Stewart was involved in an aeroplane crash, in which he was the only survivor out of eight men. The aircraft flew too high into a storm, broke down and Stewart used his parachute to safely descend to the ground. He landed in Yorkshire.

Following the end of the Second World War, Stewart was instrumental in the successful establishment and operation of the RAF Institute of Aviation Medicine at Farnborough, and in 1946 was appointed its commanding officer. He was also an honorary lecturer in aviation physiology at the University of Glasgow.

==Honours, death and legacy==
In 1956, Stewart was awarded the Sir Charles Wakefield Gold Medal of the Royal Aeronautical Society, and in 1961 the Theodore C. Lyster award of the Aerospace Medical Association of the United States.
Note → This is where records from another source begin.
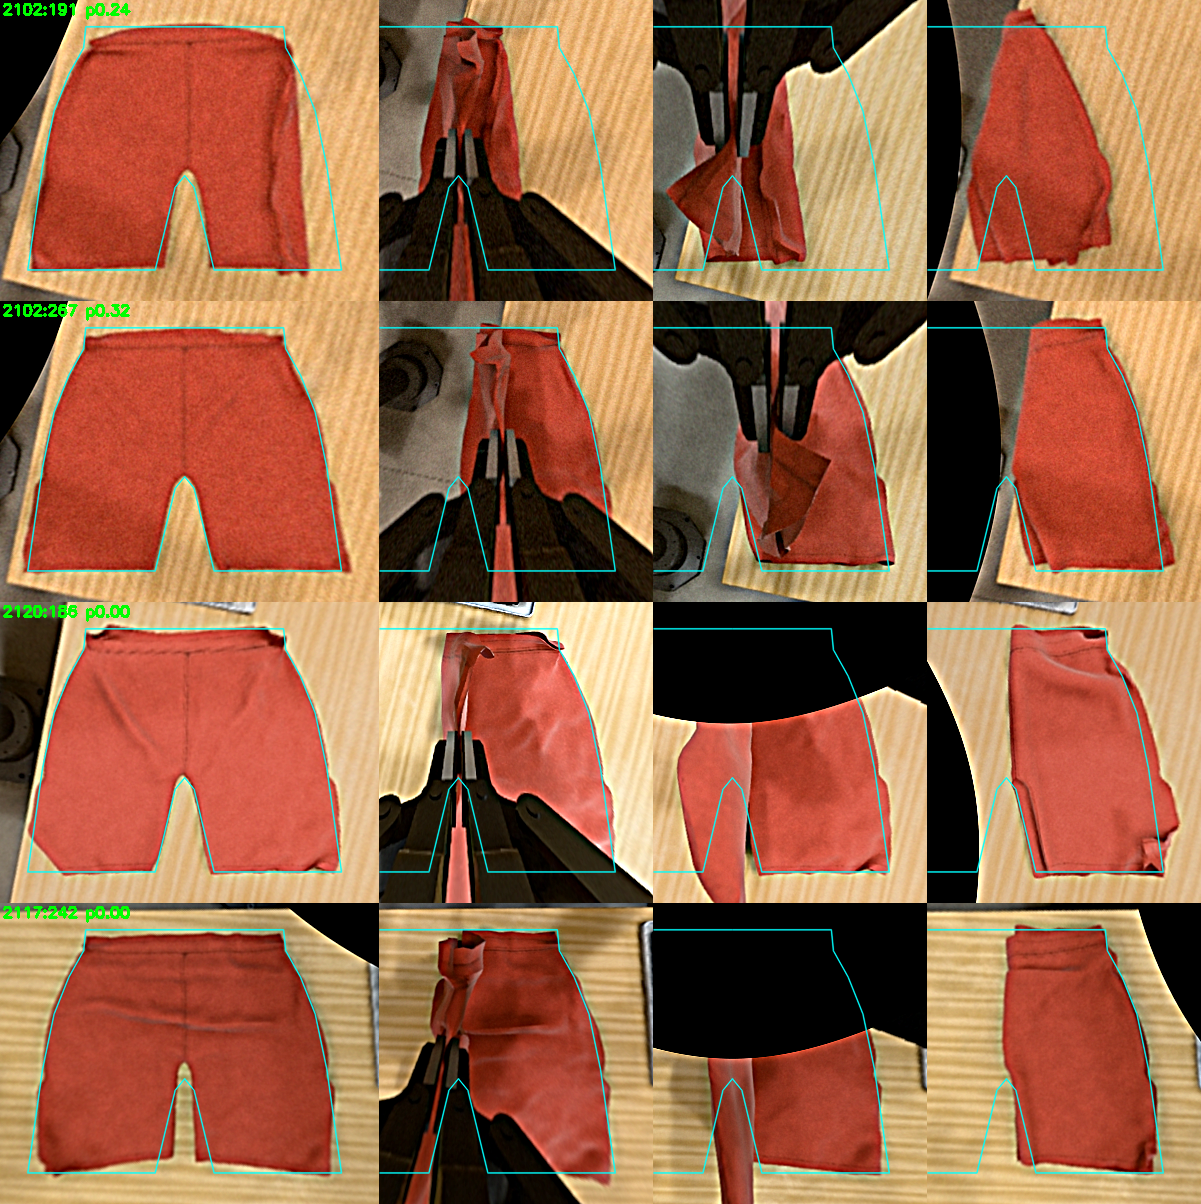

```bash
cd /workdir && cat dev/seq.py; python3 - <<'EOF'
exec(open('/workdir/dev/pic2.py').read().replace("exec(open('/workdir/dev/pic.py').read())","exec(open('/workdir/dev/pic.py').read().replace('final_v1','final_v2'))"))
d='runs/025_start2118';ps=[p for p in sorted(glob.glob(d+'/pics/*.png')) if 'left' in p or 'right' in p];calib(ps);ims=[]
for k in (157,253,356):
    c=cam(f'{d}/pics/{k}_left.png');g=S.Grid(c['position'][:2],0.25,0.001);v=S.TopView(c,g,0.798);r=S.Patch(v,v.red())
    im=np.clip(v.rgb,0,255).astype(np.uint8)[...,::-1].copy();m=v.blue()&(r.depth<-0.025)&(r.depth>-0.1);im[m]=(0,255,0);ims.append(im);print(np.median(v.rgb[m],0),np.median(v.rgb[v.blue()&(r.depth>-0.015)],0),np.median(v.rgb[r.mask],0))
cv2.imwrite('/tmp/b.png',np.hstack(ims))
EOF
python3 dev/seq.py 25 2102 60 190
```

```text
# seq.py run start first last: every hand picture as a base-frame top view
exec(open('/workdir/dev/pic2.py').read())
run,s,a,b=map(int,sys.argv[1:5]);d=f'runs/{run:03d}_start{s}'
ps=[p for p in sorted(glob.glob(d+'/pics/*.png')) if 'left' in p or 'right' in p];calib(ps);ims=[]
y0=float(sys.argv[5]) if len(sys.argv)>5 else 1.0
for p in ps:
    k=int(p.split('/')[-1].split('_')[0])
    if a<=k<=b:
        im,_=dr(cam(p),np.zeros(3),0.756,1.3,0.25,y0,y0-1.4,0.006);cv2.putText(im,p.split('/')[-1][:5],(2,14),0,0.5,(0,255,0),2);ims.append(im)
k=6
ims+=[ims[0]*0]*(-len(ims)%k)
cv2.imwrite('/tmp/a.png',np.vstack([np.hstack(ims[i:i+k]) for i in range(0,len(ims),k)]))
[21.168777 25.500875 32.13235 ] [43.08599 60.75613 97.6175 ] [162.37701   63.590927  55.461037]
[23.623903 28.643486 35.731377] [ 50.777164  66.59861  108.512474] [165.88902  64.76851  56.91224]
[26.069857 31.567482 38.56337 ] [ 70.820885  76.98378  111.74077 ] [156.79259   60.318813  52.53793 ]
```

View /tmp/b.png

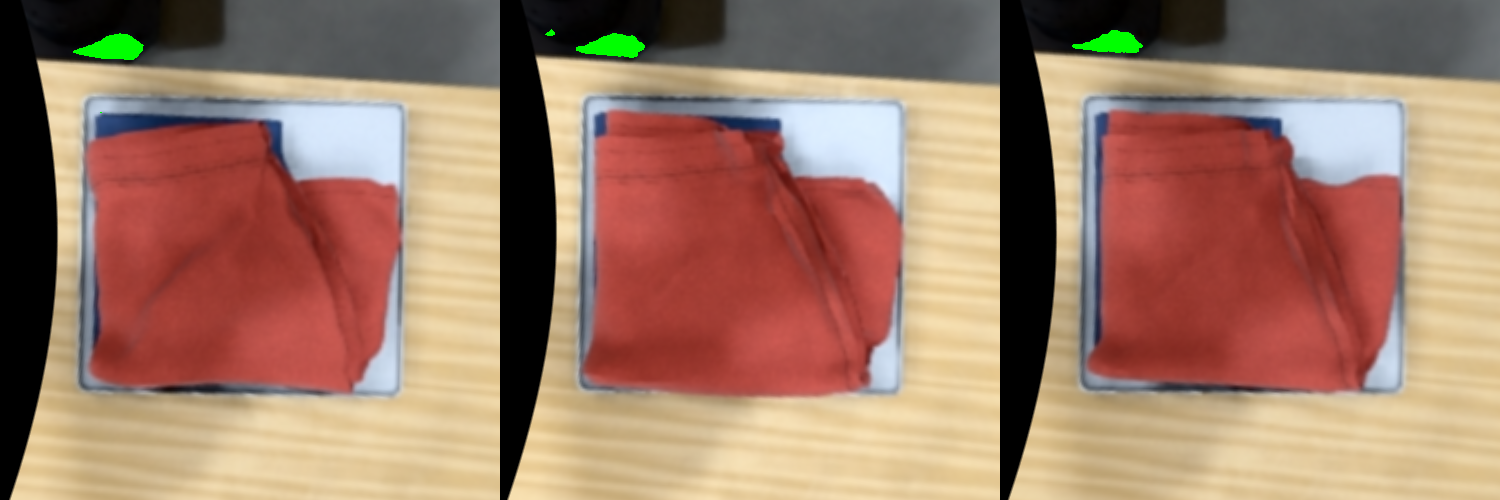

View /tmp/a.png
Stewart was invested as a Commander of the Order of the British Empire in 1953, Companion of the Order of the Bath in 1964 and appointed an Honorary Physician to HM Queen Elizabeth II on 5 July 1966. He died, at the RAF Hospital Uxbridge, England, 2 May 1967. In 1969 the Stewart Lecture at the Royal Aeronautical Society, London, was established in his memory. The Stewart Lecture and the Stewart Memorial Prize are managed by the Stewart Trust, a charitable trust established in his name.